The car sped down a highway that cut through the Mojave landscape, sending curls of road dust up behind it. It passed a faded sign and made a sharp, sudden turn at speed. The car jumped off the highway and onto a shallow dirt road that barely stood out from the desert foliage. The two women inside the car bounced.
    “Goddamnit, Rochelle!” Brandy had put her legs up on the dash and hadn’t been wearing her seatbelt, so now the tiny tomboy struggled to right herself. She glared at Rochelle – tall, dark, and professional-looking – who had strapped herself in behind the wheel. “The rental deposit is on my card!’
    “Yes, thank you.” Rochelle replied, self-satisfied and calm. She took a moment to think over what she just said. “It will be fine, I mean. It was merely a small bump. You should sit properly.”
    “Yeah, yeah, ‘sit properly,’” Brandy mimicked Rochelle in response. She pulled her leg off the dash and straightened her body up, turning her attention to the scenery.
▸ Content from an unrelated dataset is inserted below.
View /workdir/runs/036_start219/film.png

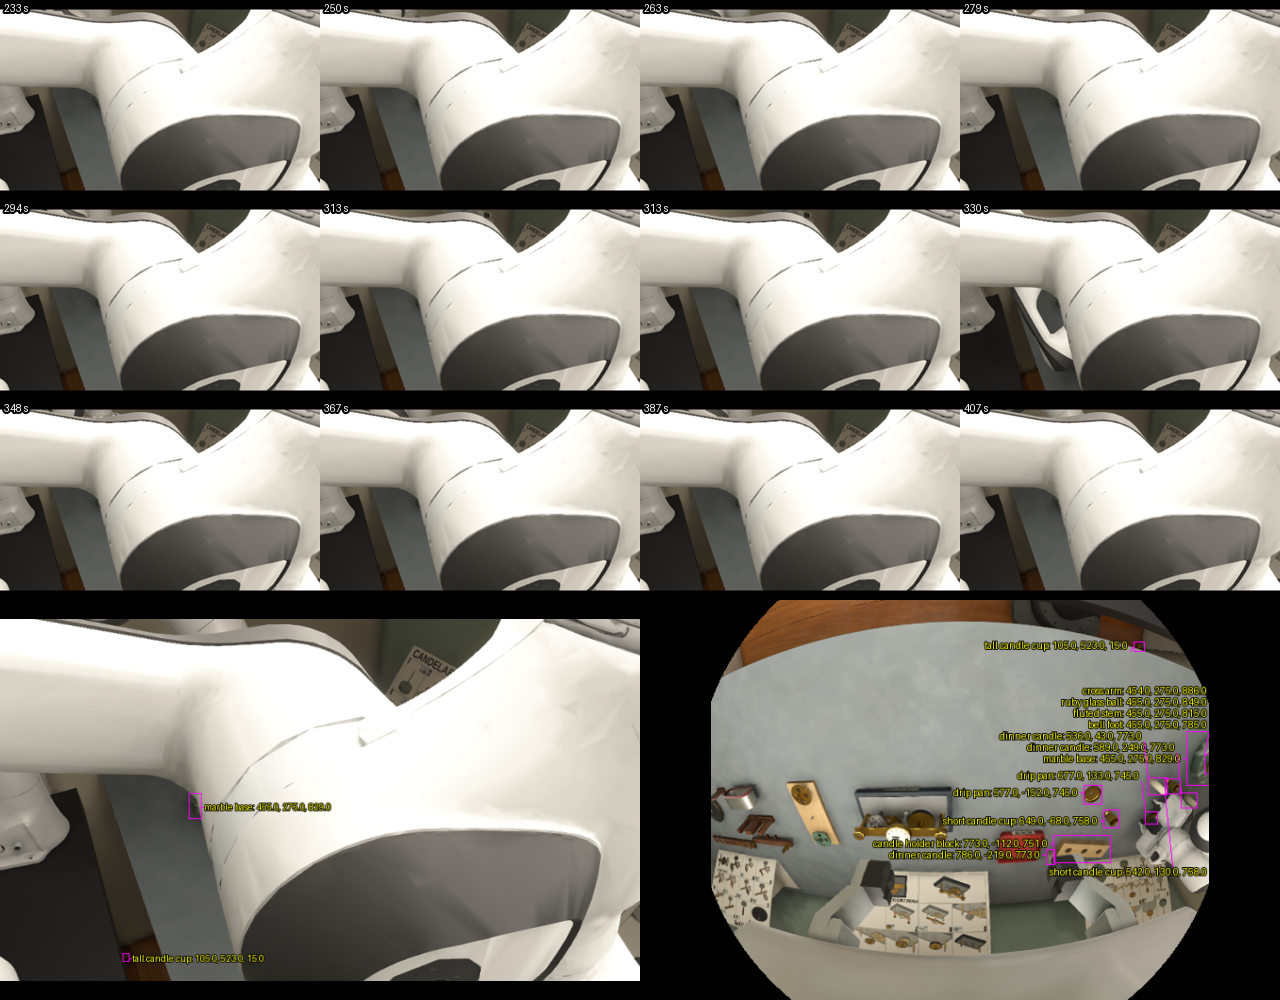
As Brandy watched, weathered buildings and half-sacked sheds came into view. Brandy reached into the backseat and found a handycam. She filmed as the main street of a sand-blasted ghost town coalesced around them.
    Brandy turned the camera around to Rochelle. “Alright, Ms. Monae, tell the people where we’ve just arrived.”
    Rochelle didn’t acknowledge the camera. “This used to be the town of Basin Junction. It begun in 1884 as a depot where one would get off the railroad running from Dallas to Los Angeles and transfer to a stagecoach for all points Southwest. The hospitality industry took root with the introduction of a hotel and bathhouse in 1887 and expanded at a steady pace until peaking in 1894. The town began to die out in 1902, when new rail lines were introduced-“
    “Hospitality. Tell the people what you mean by hospitality.”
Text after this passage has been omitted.